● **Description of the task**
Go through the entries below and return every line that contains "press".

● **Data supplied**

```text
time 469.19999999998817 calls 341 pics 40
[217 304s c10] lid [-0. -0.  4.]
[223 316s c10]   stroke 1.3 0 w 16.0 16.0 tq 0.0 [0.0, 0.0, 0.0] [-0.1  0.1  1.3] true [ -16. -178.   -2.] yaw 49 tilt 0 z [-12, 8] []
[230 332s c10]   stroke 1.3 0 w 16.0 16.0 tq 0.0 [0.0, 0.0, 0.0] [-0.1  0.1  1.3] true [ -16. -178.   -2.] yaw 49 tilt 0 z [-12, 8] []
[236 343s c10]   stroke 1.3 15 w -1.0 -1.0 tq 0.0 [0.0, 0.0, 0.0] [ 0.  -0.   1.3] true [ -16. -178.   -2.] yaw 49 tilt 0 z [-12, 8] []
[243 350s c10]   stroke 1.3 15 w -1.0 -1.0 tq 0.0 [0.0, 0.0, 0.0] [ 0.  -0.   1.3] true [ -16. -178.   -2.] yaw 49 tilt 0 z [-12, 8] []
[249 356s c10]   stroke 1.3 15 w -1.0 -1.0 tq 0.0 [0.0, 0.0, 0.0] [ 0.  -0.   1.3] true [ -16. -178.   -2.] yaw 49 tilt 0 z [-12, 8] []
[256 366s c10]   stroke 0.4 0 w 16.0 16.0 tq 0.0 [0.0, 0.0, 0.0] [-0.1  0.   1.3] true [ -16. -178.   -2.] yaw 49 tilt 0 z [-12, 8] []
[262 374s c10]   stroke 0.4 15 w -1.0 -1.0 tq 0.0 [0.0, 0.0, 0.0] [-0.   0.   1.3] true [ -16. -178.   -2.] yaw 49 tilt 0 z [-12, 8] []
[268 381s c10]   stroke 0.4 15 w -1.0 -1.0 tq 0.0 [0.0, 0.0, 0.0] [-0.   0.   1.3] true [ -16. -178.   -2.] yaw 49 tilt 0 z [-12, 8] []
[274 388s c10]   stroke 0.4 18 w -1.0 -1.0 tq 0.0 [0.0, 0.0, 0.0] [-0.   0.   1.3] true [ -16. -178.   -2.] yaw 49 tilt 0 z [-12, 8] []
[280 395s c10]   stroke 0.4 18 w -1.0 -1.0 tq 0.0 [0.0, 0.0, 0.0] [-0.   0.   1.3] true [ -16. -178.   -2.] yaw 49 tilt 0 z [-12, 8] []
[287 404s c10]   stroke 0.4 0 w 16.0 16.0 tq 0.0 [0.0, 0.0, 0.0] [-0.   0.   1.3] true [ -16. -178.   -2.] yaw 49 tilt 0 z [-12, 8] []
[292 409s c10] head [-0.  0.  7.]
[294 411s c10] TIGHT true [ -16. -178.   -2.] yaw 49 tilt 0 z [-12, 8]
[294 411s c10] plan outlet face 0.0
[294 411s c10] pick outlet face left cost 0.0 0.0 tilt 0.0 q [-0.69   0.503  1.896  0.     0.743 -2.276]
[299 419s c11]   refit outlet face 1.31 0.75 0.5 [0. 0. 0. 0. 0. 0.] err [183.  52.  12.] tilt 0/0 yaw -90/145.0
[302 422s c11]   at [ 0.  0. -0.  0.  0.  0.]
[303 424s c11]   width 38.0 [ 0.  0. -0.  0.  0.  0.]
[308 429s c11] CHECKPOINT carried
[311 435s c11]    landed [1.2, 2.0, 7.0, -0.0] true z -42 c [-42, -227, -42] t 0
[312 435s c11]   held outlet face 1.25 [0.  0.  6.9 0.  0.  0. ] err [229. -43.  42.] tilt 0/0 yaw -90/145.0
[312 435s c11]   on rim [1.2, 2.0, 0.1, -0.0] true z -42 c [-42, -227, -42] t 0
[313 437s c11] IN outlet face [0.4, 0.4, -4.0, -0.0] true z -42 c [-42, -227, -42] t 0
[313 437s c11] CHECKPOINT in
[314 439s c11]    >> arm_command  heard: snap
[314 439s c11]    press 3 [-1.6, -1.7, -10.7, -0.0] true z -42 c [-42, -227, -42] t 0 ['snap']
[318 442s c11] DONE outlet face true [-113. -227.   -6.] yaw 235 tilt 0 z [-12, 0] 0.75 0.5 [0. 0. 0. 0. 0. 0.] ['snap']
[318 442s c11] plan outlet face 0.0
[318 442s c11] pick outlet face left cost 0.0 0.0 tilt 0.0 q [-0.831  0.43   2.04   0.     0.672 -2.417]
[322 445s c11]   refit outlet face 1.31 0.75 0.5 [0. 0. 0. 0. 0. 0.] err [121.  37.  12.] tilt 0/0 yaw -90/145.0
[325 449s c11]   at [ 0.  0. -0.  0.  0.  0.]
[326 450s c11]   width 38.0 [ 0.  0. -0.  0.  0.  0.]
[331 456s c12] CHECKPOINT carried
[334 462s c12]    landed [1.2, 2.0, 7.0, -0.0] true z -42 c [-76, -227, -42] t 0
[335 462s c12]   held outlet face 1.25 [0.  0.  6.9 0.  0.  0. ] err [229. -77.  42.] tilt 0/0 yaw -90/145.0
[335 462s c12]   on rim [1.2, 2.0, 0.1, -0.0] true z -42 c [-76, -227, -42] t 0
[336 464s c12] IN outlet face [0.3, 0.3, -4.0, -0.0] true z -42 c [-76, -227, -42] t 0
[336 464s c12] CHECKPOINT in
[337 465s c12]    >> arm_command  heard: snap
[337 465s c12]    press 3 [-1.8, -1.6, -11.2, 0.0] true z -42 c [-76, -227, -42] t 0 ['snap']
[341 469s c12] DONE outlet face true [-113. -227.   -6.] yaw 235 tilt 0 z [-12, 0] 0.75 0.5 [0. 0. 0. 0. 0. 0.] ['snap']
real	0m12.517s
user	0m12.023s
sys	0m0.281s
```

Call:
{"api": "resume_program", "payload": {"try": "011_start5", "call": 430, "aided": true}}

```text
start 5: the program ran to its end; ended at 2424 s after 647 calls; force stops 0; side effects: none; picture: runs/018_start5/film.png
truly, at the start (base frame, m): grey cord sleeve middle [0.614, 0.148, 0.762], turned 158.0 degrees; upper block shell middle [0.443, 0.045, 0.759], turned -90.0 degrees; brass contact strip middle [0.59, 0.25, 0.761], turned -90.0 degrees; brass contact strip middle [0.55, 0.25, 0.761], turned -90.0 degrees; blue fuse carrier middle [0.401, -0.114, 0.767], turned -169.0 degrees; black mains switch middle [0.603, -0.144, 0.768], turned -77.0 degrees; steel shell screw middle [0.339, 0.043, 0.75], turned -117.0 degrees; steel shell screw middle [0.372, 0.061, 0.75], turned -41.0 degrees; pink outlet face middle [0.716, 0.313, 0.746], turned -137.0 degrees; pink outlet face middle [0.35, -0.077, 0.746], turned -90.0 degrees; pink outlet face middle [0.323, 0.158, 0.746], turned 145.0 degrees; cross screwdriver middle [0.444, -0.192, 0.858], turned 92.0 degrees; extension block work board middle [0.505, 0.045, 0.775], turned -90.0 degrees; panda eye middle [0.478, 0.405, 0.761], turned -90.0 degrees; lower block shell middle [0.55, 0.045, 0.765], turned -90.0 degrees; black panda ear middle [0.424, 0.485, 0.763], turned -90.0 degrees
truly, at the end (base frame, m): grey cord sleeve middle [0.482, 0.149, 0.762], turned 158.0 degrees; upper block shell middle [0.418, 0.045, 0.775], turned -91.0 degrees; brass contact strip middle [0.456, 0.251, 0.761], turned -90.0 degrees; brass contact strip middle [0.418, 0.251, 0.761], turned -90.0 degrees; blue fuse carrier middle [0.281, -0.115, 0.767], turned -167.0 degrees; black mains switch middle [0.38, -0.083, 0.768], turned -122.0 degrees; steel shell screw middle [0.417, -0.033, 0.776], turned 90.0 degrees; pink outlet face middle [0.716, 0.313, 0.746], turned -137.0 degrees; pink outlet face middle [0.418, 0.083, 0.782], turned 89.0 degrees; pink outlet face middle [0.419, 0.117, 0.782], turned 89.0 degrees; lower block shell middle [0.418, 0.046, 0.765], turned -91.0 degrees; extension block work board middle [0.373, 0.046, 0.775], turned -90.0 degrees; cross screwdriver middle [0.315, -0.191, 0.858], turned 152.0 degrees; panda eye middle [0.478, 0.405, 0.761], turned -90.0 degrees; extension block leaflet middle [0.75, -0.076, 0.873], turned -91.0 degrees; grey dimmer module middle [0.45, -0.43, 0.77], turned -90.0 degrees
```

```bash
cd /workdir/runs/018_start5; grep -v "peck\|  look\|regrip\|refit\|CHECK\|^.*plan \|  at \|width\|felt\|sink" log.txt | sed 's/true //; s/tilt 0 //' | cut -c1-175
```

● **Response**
[314 439s c11]    press 3 [-1.6, -1.7, -10.7, -0.0] true z -42 c [-42, -227, -42] t 0 ['snap']
[337 465s c12]    press 3 [-1.8, -1.6, -11.2, 0.0] true z -42 c [-76, -227, -42] t 0 ['snap']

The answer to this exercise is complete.